In deze uitspraak beoordeelt de rechtbank het beroep van eiser tegen het bestreden besluit van 26 juni 2023, waarin de staatssecretaris aan eiser de maatregel van bewaring op grond van artikel 59b, eerste lid, van de Vreemdelingenwet 2000 heeft opgelegd. Dit beroep moet tevens worden aangemerkt als een verzoek om toekenning van schadevergoeding. De rechtbank heeft het beroep op 4 juli 2023 op zitting behandeld, waarbij eiser, zijn gemachtigde en de gemachtigde van de staatssecretaris aanwezig waren.
De staatssecretaris heeft in de maatregel van bewaring overwogen dat deze noodzakelijk is voor het verkrijgen van gegevens die essentieel zijn voor de beoordeling van een aanvraag voor een verblijfsvergunning, en dat er een risico bestaat dat eiser zich aan het toezicht zal onttrekken.

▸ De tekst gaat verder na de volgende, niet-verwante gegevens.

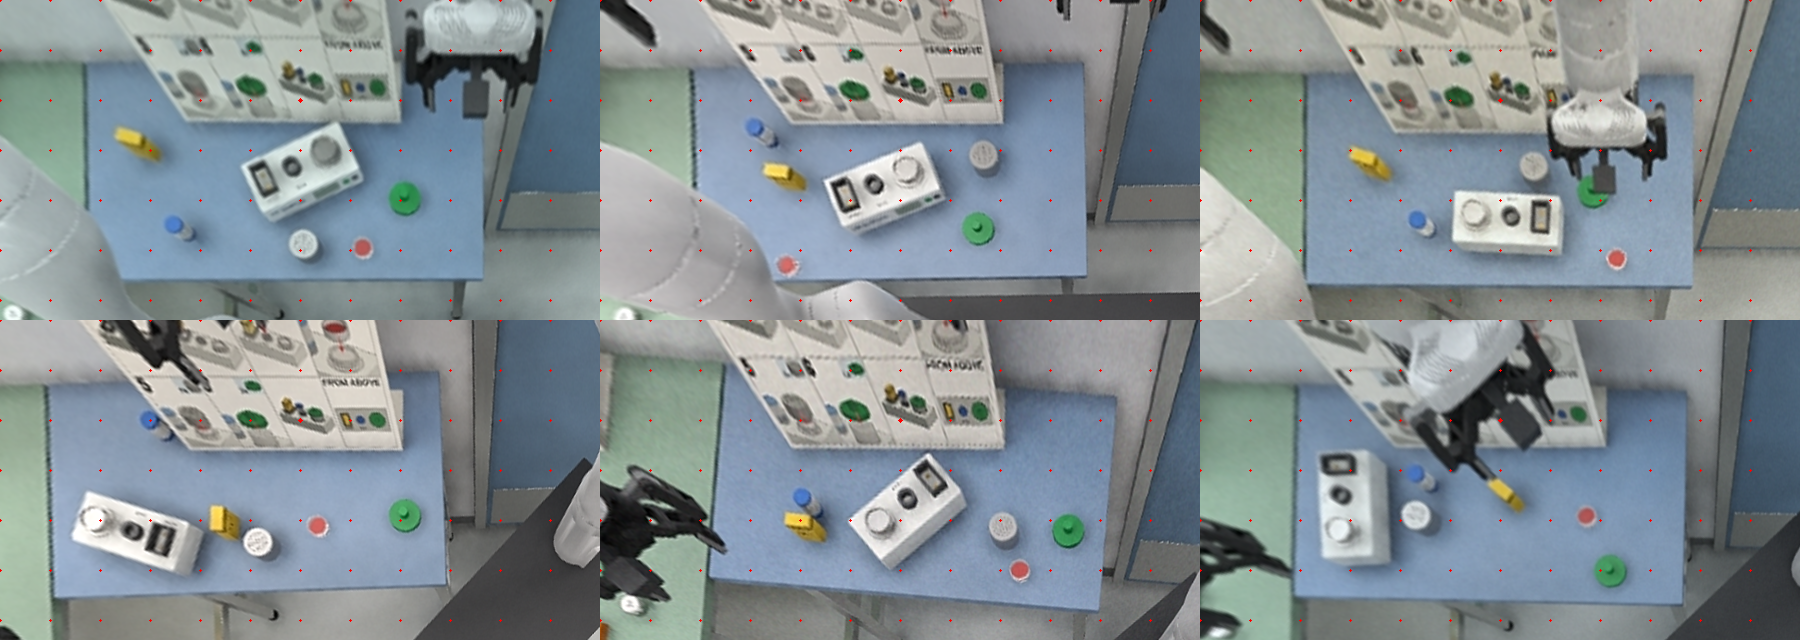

Eiser heeft de gronden van de maatregel en de motivering daarvan niet betwist en refereert zich aan het oordeel van de rechtbank. De rechtbank heeft geen aanleiding gezien om te oordelen dat aan de rechtmatigheidsvoorwaarden voor deze maatregel niet is voldaan.
De rechtbank concludeert dat het beroep ongegrond is, wat betekent dat de inbewaringstelling van eiser rechtmatig is. De staatssecretaris is niet verplicht om schadevergoeding aan eiser te betalen, en er is geen aanleiding voor een proceskostenveroordeling. De uitspraak is gedaan door mr. D. Bruinse - Pot, rechter, in aanwezigheid van mr. N. El Amrani, griffier, en is openbaar uitgesproken. Tegen deze uitspraak kan binnen één week hoger beroep worden ingesteld bij de Afdeling bestuursrechtspraak van de Raad van State.